Furthermore, we noted that ICC in cerebellar hemispheres and spinal cord were better detectable on MRI than CT, probably because these are classical regions in which CT images are frequently degraded by bone artifacts of the posterior fossa and spinal canal.

The identification of calcification by CT scanning added relevant and necessary information in the patient diagnostic workflow in about three-quarters of the studies. It was instead deemed unnecessary in patients with congenital infection, Sturge-Weber syndrome, tuberous sclerosis, and also in AGS patients in whom clinical examinations and MRI studies have already provided enough information to address the diagnosis.

The study bears several limitations. Our sample is highly heterogenous including a large spectrum of genetic and acquired pathologies; a significant group is represented by AGS patients and this is explained by the fact that two of the participating centers are Italian referral centers for this disease (Casimiro Mondino Foundation in Pavia and Vittorio Buzzi Children’s Hospital in Milan). The Mondino Foundation is also the scientific headquarters of the International Aicardi-Goutières Syndrome Association. Patients were retrospectively selected from four different Institutions; radiological examinations were performed following different protocols with different MR machine vendors; both GE and SWI MRI sequences were available in only some of the MR exams; all patients had ICC on CT scans; therefore readers were aware that ICC had to be found on MRI and was not blinded; intra- and interrater variability could not be obtained as the assessment of the images was in consensus by all the authors lacking blindness. Moreover, recent years have witnessed further development in the field of magnetic susceptibility imaging, namely regarding the quantification of signal changes through quantitative susceptibility mapping (QSM), being not dependent on local and orientation-dependent phase signals and probably superior to conventional SWI [9]. In our study, no patient performed QSM; however, also the interpretation of QSM images is subject to limitations, and more technical advances are needed in order to improve its diagnostic accuracy.

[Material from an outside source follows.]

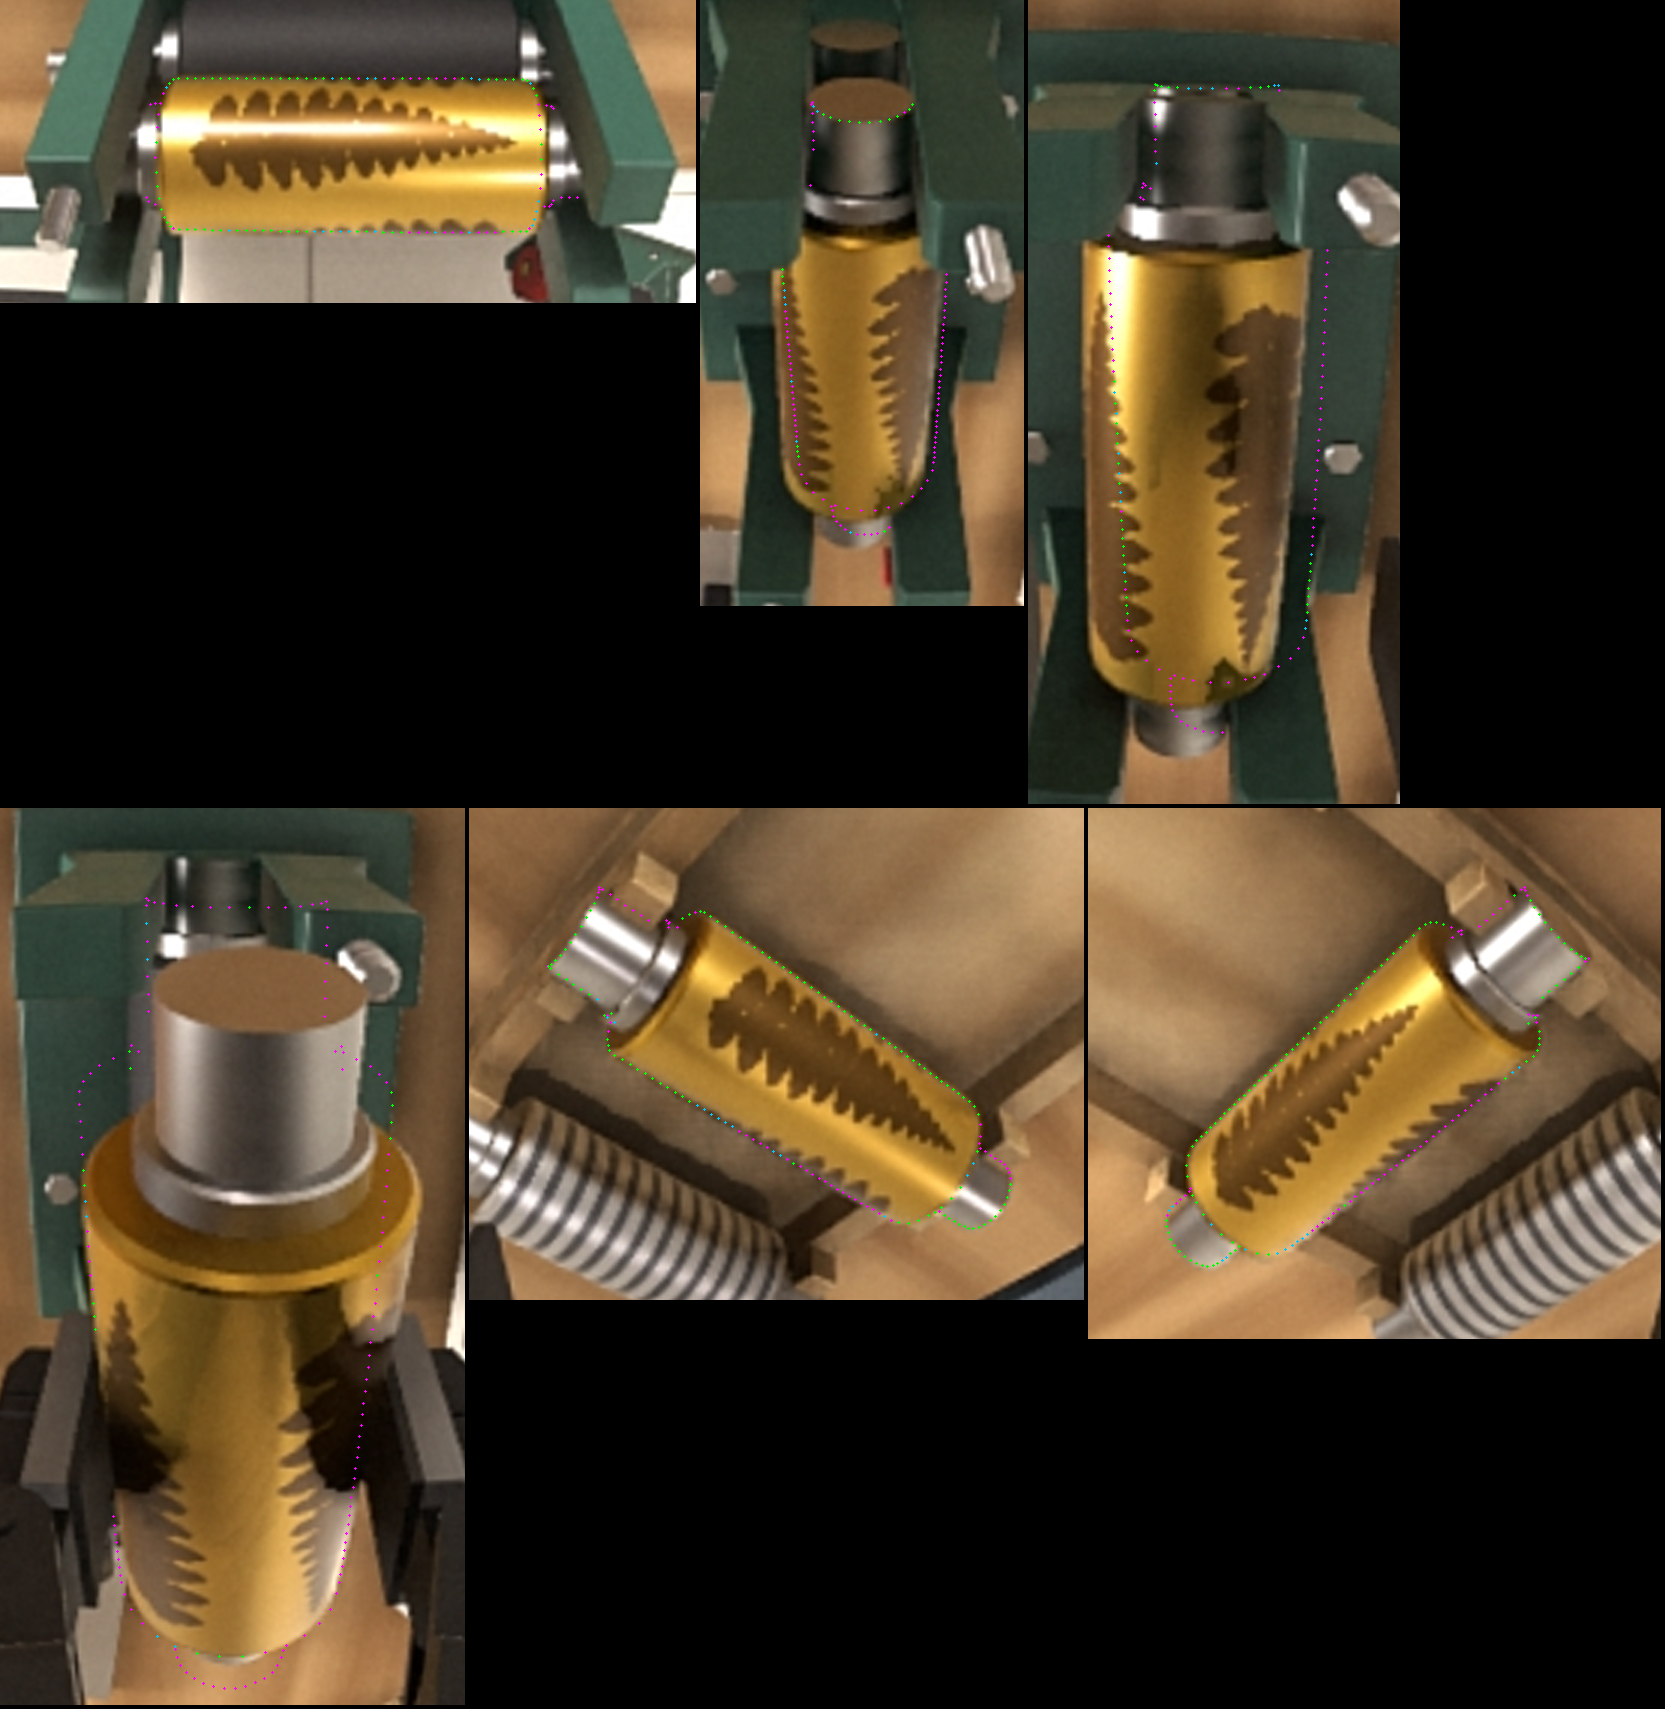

In conclusion, given the importance of looking for ICC, the first step in the diagnostic workup of pediatric-onset neurological disorders of unknown cause should be a careful evaluation of an MRI study that includes SWI sequences, as they demonstrated to have a higher capability compared with GE in detecting ICC. GE sequences should be performed only if SWI sequences are not at disposal or in case of lack of training. In patients with encephalopathy of undetermined etiology, but no ICC on MRI, brain CT scanning should be performed at least once, in agreement with previous studies [3]. In cases requiring radiological follow-up to monitor ICC evolution, MRI should be preferred to CT.